Concernant les résultats de la rencontre, il se montre prudent : « Certains d’entre nous sont devenus des Thomas. » Nous ne pouvons être satisfait que par ce qui est vérifiable », indique-t-il. Il affirme que les participants ont réitéré les préoccupations déjà soulevées dans le document adressé au chef de l’État et dont copie avait été transmise à la CENI.

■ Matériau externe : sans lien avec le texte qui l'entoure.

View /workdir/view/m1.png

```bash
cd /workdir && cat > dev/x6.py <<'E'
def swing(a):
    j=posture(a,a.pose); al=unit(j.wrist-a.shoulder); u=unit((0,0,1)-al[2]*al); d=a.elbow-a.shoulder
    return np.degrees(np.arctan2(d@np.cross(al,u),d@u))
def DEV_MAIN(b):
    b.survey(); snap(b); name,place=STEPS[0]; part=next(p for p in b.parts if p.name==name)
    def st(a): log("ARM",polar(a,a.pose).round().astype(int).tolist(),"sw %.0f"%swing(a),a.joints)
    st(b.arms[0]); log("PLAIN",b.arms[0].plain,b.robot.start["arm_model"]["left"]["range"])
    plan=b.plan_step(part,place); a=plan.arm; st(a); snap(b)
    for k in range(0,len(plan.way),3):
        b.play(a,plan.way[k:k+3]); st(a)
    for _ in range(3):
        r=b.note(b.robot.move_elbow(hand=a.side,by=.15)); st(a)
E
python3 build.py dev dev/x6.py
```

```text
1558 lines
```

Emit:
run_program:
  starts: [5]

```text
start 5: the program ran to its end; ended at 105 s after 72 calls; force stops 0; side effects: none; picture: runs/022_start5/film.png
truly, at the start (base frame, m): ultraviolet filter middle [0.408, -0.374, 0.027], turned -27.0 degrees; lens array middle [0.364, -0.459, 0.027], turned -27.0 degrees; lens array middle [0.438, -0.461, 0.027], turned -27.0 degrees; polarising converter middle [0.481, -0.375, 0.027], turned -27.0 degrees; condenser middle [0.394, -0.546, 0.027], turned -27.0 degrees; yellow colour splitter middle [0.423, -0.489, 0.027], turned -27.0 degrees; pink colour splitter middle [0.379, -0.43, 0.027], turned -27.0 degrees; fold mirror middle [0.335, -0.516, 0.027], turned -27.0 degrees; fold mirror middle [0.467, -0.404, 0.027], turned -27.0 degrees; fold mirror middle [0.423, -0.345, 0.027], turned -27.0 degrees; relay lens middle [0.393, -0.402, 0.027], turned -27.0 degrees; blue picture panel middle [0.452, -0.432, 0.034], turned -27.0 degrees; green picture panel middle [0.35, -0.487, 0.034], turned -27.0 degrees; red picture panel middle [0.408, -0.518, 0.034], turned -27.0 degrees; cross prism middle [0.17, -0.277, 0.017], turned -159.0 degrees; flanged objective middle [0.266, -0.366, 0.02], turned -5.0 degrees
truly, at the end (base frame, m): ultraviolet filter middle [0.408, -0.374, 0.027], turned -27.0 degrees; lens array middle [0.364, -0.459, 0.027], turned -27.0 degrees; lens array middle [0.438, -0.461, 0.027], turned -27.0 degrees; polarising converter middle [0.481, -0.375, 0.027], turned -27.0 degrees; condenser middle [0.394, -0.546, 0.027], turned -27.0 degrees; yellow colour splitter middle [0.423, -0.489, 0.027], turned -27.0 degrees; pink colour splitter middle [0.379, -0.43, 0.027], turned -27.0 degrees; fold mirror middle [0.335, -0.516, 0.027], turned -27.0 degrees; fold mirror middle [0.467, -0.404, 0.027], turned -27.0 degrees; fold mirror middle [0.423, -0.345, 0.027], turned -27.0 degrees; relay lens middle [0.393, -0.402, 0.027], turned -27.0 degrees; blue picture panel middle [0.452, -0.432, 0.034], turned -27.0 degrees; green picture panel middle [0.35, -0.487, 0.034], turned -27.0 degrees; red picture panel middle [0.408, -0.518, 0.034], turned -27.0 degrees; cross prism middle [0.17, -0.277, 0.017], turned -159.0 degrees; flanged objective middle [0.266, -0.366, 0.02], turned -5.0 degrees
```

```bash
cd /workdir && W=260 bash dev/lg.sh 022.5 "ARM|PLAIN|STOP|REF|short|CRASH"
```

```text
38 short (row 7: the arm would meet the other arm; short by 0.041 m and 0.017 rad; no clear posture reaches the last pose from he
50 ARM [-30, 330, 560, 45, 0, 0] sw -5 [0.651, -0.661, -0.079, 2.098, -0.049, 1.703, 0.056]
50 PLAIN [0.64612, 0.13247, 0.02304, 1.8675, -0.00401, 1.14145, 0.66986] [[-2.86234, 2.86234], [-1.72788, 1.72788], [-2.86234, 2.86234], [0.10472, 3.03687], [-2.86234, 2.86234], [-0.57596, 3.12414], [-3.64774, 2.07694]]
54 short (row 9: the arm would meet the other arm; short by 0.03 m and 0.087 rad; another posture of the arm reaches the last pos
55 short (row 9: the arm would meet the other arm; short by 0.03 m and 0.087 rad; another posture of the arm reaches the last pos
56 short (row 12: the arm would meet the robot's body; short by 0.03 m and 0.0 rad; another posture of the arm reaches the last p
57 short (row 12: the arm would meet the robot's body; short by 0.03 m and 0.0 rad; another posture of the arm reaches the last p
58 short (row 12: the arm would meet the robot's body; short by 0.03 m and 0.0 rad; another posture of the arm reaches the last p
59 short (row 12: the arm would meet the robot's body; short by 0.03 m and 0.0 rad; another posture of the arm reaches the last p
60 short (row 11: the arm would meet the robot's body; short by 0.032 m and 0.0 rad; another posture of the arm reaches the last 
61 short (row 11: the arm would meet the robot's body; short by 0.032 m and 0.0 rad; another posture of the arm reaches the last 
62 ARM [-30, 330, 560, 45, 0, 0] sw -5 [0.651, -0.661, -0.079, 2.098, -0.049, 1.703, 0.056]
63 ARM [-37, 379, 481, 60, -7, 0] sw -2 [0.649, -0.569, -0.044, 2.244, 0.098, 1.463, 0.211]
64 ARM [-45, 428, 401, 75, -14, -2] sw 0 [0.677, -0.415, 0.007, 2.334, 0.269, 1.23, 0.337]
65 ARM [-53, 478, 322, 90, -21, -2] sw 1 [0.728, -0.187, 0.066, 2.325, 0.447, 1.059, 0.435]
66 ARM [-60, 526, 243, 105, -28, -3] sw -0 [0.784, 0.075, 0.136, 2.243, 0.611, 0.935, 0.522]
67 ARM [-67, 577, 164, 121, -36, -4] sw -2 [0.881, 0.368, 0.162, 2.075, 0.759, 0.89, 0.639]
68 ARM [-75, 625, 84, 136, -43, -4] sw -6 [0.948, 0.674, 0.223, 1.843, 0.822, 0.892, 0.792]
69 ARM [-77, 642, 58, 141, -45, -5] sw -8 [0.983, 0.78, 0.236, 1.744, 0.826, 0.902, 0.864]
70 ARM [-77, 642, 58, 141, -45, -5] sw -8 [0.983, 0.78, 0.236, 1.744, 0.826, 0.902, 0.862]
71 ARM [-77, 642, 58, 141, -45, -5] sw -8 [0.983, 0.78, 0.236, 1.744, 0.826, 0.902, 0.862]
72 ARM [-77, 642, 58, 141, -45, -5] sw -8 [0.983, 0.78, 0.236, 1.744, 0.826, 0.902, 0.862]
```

Selon lui, les partis politiques n’ont été que partiellement satisfaits. Ils attendent désormais que les engagements pris se traduisent en mesures concrètes permettant leur participation effective au processus de la prochaine élection présidentielle. Il met en garde contre toute forme d’autosatisfaction ou de minimisation des enjeux électoraux et appelle à tirer les leçons des expériences politiques passées.
Le président de l’AND estime par ailleurs que la demande de dialogue n’émanait pas exclusivement des cinq partis signataires de la lettre. D’autres formations politiques, membres ou non du FDP, avaient également exprimé le souhait d’un tel échange avec les autorités.
Il revient également sur le rôle des organisations de la société civile (OSC), qu’il accuse d’avoir parfois dépassé leur mandat lors de certaines réunions électorales. Selon lui, leurs interventions ont contribué à tendre les débats et à provoquer le départ prématuré de certains responsables politiques lors d’une précédente rencontre organisée par la CENI.
Des interrogations demeurent également quant à l’appréciation des diplomates présents à la réunion présidentielle. « Leur départ avant la fin des échanges peut être interprété comme le signe d’un climat de doute », observe-t-il, tout en précisant qu’il ne lui appartient pas d’en tirer des conclusions.
Malgré ces réserves, Gaspard Kobako retient positivement le rappel effectué par le chef de l’État sur le rôle des organisations de la société civile. Il estime que celles-ci doivent se limiter à leurs missions d’observation et de veille citoyenne sans se substituer aux acteurs politiques.
Pour la suite, le président de l’AND appelle à la mise en œuvre effective des résolutions et recommandations issues des différentes rencontres de concertation. Il plaide pour une élection présidentielle de juin 2026 transparente, libre et apaisée, avec une observation électorale crédible, une vigilance accrue des mandataires des partis politiques et une publication progressive des résultats.
Il insiste également sur la nécessité de garantir la liberté de la presse dans la diffusion des résultats électoraux. À défaut, prévient-il, si les irrégularités dénoncées lors des scrutins de 2025 ne sont pas corrigées : « Ce sera encore un rendez-vous manqué. » Selon lui, seule la traduction des engagements en actes permettra de concrétiser l’objectif affiché de « cheminer tous ensemble pour préparer des élections immaculées ».
Nestor Girukwishaka : « Il y a tendance à minimiser notre force »

Pour Nestor Girukwishaka, président du parti CNL, avec des réserves, fait savoir il ne faut pas vendre la peau de l’ourse avant de l’avoir abattue. Pour lui, il n’y a rien à prédire si le dialogue va aboutir ou non : « Nous continuons notre combat politique, et certainement qu’un jour il aboutira. »
Il fait remarquer que les partis de l’opposition signataire du communiqué ont des masses de gens derrière eux même s’il y a tendance de minimiser leur force : « Cela constitue un atout majeur dans cette lutte. Et en fin de compte c’est cette masse qui décide. »
Il trouve qu’il ne peut pas penser à la candidature avant que le processus requis ne soit clairement tracé : « La question de candidature ne devrait pas causer des problèmes une fois le moment venu.